In a Pouch/Under a Blankie
With visitors, I most often trim while their gliders stay in their pouch. I give them a worm or yoggie and pull out one foot at a time.
Sometimes I can trim with them holding the pouch fleece, but often the tips are too buried to see properly.Its best when I can just support the target foot on my offhand thumb while they are distracted by a treat. More often I have to hold the toes gently but firmly between by thumb and forefinger (releasing often when they squirm or twist too hard) and clip with my other hand.
Scared gliders like to burrow their heads down into the pouch, so this method is much easier to do on back feet than front feet if the gliders are not into it. When aiming for the front feet, you can use the pouch or a fleece blankie as a barrier between their paw and their face to discourage bites.
There are pouches made special for this purpose. Sadly, I cannot find a picture of them and do not know who made them. They kind of resemble a folded paper envelope. They look as if you lay a square of fleece down, fold it so the bottom edge is at the centerline, then fold it again so the top edge is at the centerline just barely overlapping the bottom edge, then sew along the side edges to make a pouch that has a slit opening along the length of the pouch to pull a foot through anywhere.

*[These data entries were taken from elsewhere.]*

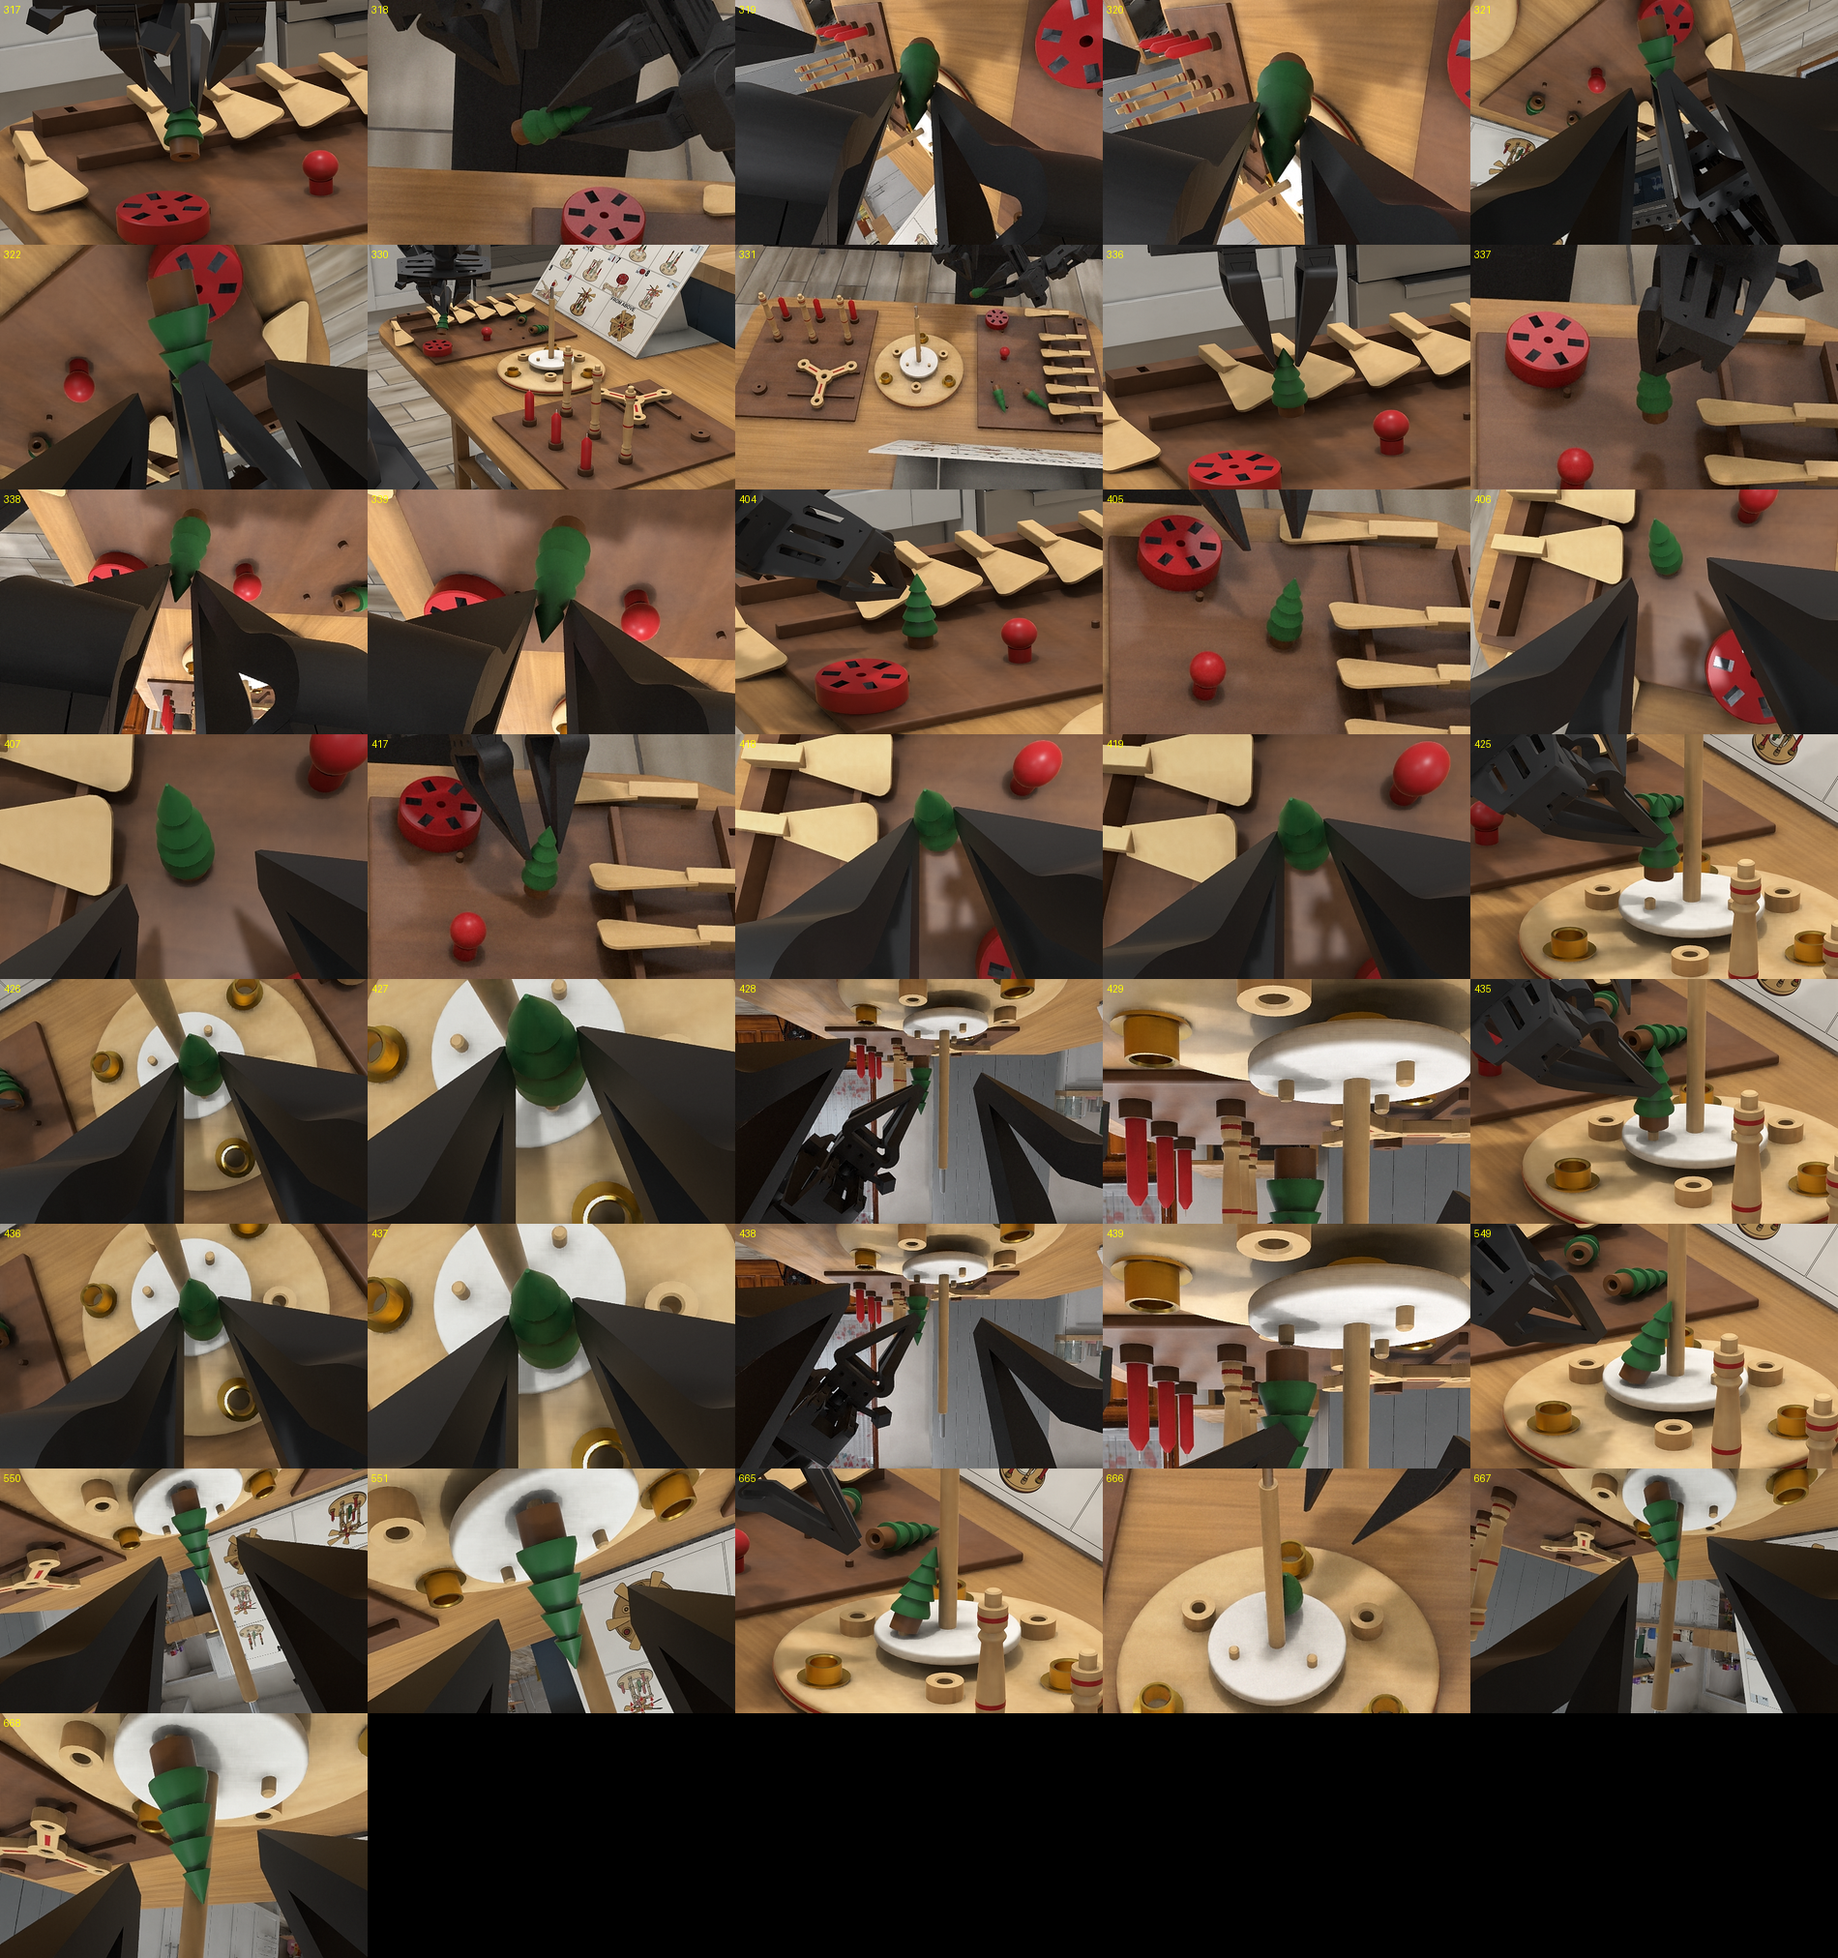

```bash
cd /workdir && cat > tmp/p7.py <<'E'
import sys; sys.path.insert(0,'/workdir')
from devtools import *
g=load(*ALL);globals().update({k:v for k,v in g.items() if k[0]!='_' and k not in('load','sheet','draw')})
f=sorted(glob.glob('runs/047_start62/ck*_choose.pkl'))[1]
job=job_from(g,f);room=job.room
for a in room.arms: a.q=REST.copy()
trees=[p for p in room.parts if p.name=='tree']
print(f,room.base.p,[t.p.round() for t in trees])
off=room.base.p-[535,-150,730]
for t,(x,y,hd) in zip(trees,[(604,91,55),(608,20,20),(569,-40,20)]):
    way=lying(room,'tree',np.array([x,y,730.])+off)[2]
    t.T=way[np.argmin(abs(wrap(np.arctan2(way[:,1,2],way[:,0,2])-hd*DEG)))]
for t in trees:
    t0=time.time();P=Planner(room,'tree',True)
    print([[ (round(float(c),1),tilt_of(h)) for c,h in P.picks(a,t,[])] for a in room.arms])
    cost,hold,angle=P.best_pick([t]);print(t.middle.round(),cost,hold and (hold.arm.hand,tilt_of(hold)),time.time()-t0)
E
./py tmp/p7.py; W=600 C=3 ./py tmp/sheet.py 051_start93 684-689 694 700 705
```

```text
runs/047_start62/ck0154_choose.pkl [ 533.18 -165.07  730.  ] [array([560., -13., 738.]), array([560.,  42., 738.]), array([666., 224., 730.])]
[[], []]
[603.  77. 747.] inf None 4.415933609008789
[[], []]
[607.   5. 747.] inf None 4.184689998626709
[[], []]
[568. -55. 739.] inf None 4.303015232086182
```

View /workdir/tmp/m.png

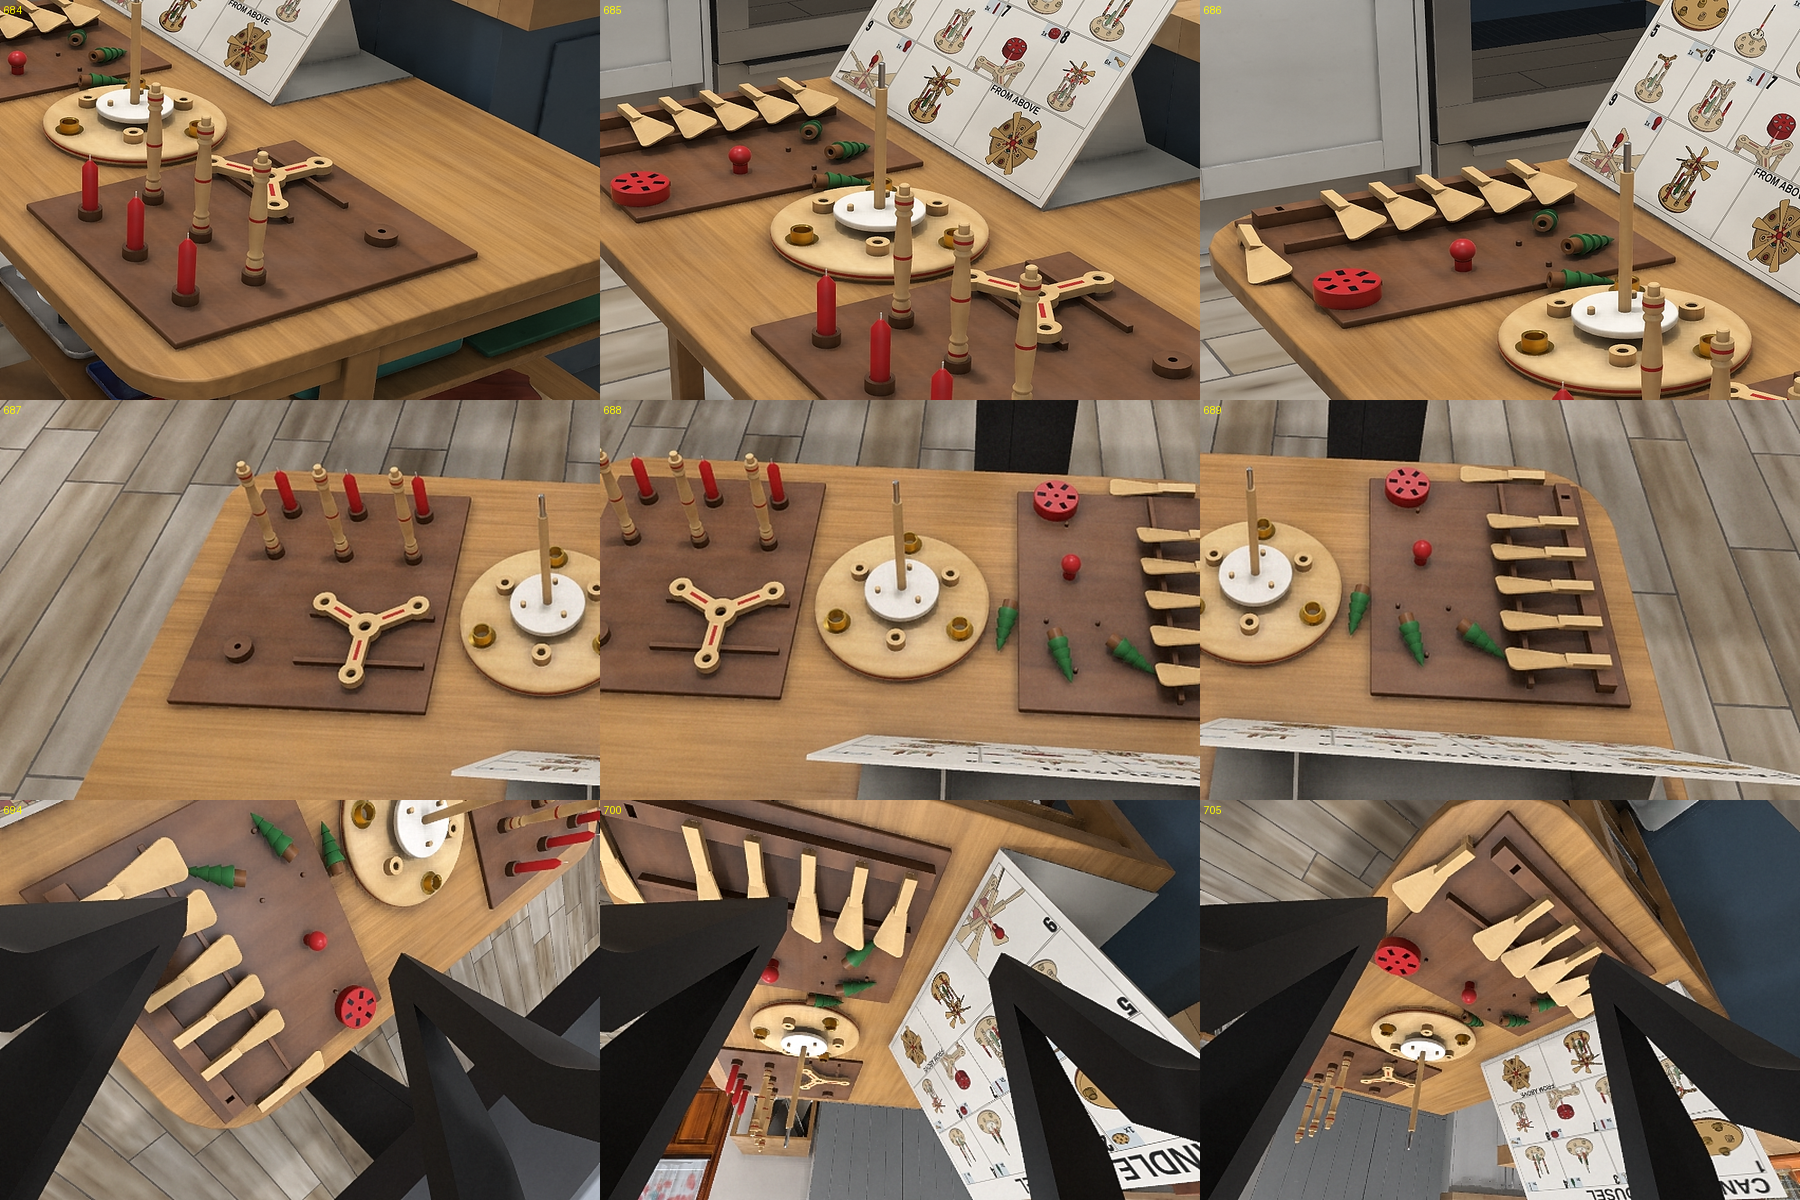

You can also just use a medium sized swath of fleece and fold it over the glider, or fold the bottom edge of your shirt up and over a glider sitting on your chest, to get the same effect.
On the Run
Probably the most anxiety-inducing method for me and the owner is trimming on the run, but the gliders seem to get a kick out of it. A couple of my own gliders require trimming on the run, and quite a few visiting ones as well. Trimming on the run entails letting the glider freely run around my shoulders and the bathroom, and lining up cuts whenever they pause long enough. Exploration mode directs their focus externally, making it much easier to get at their feet as they pay less attention to what’s happening directly to them. This method is not pretty to witness, but it works, eventually.
A typical instance of trimming on the run tends to start with a glider panic leaping out of a pouch and up my face to leap about the room until it gets its bearings. After a few falls, some rummaging around behind the toilet, and a dozen death defying leaps into the mirror, the glider comes to see me as the only safe thing in the room and will use me as their home base. When they pause on my arm or shoulder, I can line up one or two clips. This is especially true if I’m wearing a scent marked shirt as most gliders will stop to sniff a fresh pee mark for 30-40 seconds at a time. If I can get them to sit on my hand, thinking they can use it as a spring board to their next goal, I can then keep that hand moving just enough to prevent them from lining up their jump and grab another couple of nails while they reorient. I also have several terry cloth towels hanging from hooks that scared gliders like to get into and catch a nail on, which I then trim free. My husband often gets to play too, I spin him around in circles chasing the gliders feet as it squirrels across his back.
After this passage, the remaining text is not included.